Now, imagine you're storing and recreating a living painting:

  1. You start with two versions of the painting - the "reference" (how it looked before) and the "current" (how it looks now).

  2. The Detailed Sketcher quickly captures the key features of the reference painting.

  3. The Essence Capturer distills both the reference and current paintings into their essences.

  4. The Essence Interpreter takes these essences and creates ghostly versions of both paintings.

  5. The Change Predictor compares these ghostly versions and figures out exactly how the painting changed.

  6. Finally, the Reconstruction Artist uses the detailed sketch of the reference, combined with the understanding of changes, to recreate the current painting.

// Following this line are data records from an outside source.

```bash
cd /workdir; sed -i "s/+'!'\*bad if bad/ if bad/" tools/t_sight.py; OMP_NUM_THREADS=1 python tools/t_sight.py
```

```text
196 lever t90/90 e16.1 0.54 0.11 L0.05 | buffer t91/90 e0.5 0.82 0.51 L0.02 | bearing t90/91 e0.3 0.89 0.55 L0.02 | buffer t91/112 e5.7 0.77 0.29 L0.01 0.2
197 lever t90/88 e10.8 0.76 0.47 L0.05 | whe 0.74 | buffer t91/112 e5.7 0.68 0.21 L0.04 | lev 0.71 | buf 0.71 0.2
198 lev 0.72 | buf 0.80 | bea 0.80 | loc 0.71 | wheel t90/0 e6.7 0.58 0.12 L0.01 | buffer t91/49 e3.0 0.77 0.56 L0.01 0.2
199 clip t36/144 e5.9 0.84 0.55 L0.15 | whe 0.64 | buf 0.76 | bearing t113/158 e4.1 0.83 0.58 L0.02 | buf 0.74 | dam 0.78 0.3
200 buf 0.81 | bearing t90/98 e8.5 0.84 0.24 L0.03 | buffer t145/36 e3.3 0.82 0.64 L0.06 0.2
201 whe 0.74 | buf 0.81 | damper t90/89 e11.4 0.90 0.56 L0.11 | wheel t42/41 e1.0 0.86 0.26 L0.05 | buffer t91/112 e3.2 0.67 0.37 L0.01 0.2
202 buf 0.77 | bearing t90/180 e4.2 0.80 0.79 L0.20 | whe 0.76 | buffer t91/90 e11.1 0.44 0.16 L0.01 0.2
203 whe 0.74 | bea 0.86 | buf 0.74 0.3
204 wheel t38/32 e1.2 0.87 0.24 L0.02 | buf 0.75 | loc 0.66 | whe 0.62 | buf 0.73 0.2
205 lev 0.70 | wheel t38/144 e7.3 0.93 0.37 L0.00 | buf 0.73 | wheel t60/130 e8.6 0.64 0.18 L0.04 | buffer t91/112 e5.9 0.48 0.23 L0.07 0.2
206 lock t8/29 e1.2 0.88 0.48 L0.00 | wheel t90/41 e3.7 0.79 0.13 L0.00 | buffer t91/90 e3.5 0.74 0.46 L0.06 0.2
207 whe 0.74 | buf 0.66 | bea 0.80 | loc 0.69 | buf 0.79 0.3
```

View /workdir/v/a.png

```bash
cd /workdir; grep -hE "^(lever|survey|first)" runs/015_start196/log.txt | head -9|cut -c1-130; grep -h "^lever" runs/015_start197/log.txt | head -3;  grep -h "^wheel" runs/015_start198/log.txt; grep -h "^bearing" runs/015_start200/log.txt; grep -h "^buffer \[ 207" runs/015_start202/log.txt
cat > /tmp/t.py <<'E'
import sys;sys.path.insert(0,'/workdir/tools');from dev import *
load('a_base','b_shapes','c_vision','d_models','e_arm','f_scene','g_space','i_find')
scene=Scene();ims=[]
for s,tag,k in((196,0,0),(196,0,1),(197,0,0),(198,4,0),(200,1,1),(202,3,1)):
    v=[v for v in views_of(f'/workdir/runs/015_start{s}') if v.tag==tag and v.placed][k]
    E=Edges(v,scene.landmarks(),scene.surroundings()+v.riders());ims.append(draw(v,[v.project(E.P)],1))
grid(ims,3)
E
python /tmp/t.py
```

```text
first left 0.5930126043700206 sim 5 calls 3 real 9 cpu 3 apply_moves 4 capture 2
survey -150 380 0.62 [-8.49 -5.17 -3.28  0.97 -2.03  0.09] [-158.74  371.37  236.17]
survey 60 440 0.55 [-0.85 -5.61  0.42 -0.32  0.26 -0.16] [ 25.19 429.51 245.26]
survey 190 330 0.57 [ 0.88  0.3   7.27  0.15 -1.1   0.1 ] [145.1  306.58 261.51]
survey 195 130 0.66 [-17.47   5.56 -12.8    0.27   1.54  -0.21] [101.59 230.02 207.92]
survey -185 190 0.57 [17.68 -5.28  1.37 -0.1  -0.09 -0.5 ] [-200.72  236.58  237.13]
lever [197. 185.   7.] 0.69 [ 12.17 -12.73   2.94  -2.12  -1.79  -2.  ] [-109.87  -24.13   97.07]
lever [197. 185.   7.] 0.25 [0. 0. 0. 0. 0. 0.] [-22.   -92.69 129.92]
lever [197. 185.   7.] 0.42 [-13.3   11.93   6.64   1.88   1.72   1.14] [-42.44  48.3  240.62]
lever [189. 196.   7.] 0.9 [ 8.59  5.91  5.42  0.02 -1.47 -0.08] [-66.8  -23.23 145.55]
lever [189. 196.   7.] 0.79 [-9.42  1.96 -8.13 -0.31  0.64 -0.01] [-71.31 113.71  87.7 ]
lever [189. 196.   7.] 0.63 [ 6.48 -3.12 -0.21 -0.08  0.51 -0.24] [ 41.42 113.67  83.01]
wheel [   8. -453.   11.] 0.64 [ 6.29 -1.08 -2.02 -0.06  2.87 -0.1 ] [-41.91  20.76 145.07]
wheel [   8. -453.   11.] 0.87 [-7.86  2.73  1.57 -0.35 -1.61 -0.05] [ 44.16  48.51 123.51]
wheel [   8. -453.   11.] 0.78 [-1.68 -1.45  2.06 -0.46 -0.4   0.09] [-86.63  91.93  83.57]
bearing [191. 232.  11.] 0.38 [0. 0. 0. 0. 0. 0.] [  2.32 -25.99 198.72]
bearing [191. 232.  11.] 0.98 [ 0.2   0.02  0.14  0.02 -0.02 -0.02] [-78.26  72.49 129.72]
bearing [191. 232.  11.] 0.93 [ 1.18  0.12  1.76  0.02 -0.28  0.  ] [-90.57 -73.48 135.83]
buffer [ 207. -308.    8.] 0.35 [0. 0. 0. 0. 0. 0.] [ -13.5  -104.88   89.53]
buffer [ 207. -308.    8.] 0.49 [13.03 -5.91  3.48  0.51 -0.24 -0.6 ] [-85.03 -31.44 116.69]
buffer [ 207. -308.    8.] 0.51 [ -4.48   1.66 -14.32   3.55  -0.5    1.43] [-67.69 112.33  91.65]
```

The magic of this system is that you don't need to store every detail of how the painting changes. Instead, you store the essence and learn the rules of how it evolves. This allows for efficient storage (compression) and accurate recreation (reconstruction) of the living paintings.

In the context of video:

  • The "living paintings" are video frames.
  • The "essence" is the compact latent representation.
  • The "changes" are the motions and transformations between frames.

By understanding the essence of each frame and the patterns of how frames change, the IMF can efficiently compress video information and accurately reconstruct frames, even handling complex motions and new content that traditional methods might struggle with.